Política

Acusado de estupro, prefeito de Santa Luzia é solto por decisão da Justiça

23/01/2017
Acusado de estupro, prefeito de Santa Luzia é solto por decisão da Justiça

Mesmo preso, Edson Mateus foi diplomado prefeito e chegou a tomar posse no dia 1º de janeiro, mas não vinha exercendo o cargo por se encontrar preso no quartel do Corpo de Bombeiros em Maceió. A defesa do prefeito alegou que a juíza seria incompetente para determinar a prisão de Edson Mateus em virtude de o suposto crime ter acontecido em uma chácara localizada em Maceió e não em Santa Luzia do Norte, argumento esse que foi acatado pelo desembargador José Carlos Malta.

Com a decisão, o prefeito Edson Mateus deve assumir o cargo em Santa Luzia do Norte.
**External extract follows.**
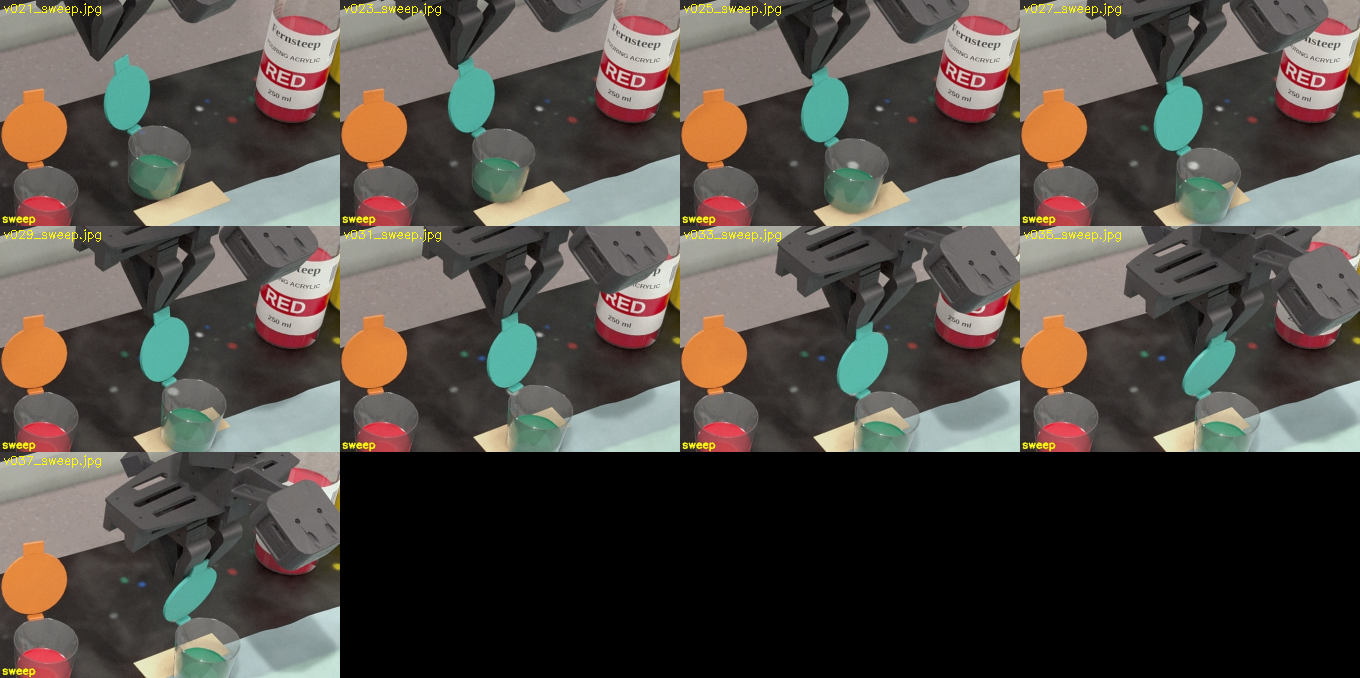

Mas, conforme a decisão do desembargador, ele pode voltar a ser preso caso algum juiz de uma das varas da capital competente para tal feito venha a decretar novamente sua prisão pelo crime do qual é acusado. Um boletim de cadastro de imóveis fornecido pela prefeitura de Maceió confirma que a chácara onde o crime ocorreu fica no bairro do Rio Novo, em Maceió.

Durante o período eleitoral foram cumpridos mandados de busca e apreensão no aparelho celular do prefeito eleito, onde foram encontradas imagens e vídeos que comprovam o crime.

Abaixo trechos da decisão do desembargador

"Decido. Muito embora a prisão preventiva decretada em desfavor do paciente seja bem fundamentada e fulcrada nos pressupostos legais do art. 312 do Código de Processo Penal, o artigo 648, inciso III do Código de Ritos preconiza, verbis: Art. 648. A coação considerar-se-á ilegal: III - quando quem ordenar a coação não tiver competência para fazê-lo; Portanto, induvidoso que, diante da leitura do preceptivo legal mencionado, tendo o suposto delito ocorrido na Comarca de Maceió, é territorialmente incompetente o Juízo da Comarca de Santa Luzia do Norte para apreciar e/ou decretar qualquer medida constritiva".

"O regramento do artigo 567 do Código de Processo Penal é de que a incompetência do juízo anula os atos decisórios proferidos pela autoridade judicial reconhecidamente incompetente. E, sem dúvida, a decretação da prisão cautelar constitui ato decisório, consoante os termos do dispositivo epigrafado. Portanto, evidencia-se que o decreto judicial de prisão preventiva, emanado de autoridade judiciária incompetente, configura situação de injusta constrição da liberdade individual, inclusive porque é insuscetível de ratificação, pelo fato de constituir ato revestido de caráter decisório".

Por essas razões, reconsidero a decisão proferida anteriormente, determinando a expedição de alvará de soltura em favor do paciente, se por outro motivo não estiver preso e, ainda, sem prejuízo de que venha a ser novamente decretada sua prisão mas pelo juízo competente. Remetam-se os autos à consideração da Procuradoria Geral de Justiça para, caso entenda necessário, emitir novo parecer, voltando-me, em seguida, conclusos. Publique-se. Intimem-se. Cumpra-se. Utilize-se cópia da presente decisão como álvara de soltura. Maceió, 20 de janeiro de 2017 Des. José Carlos Malta Marques, relator".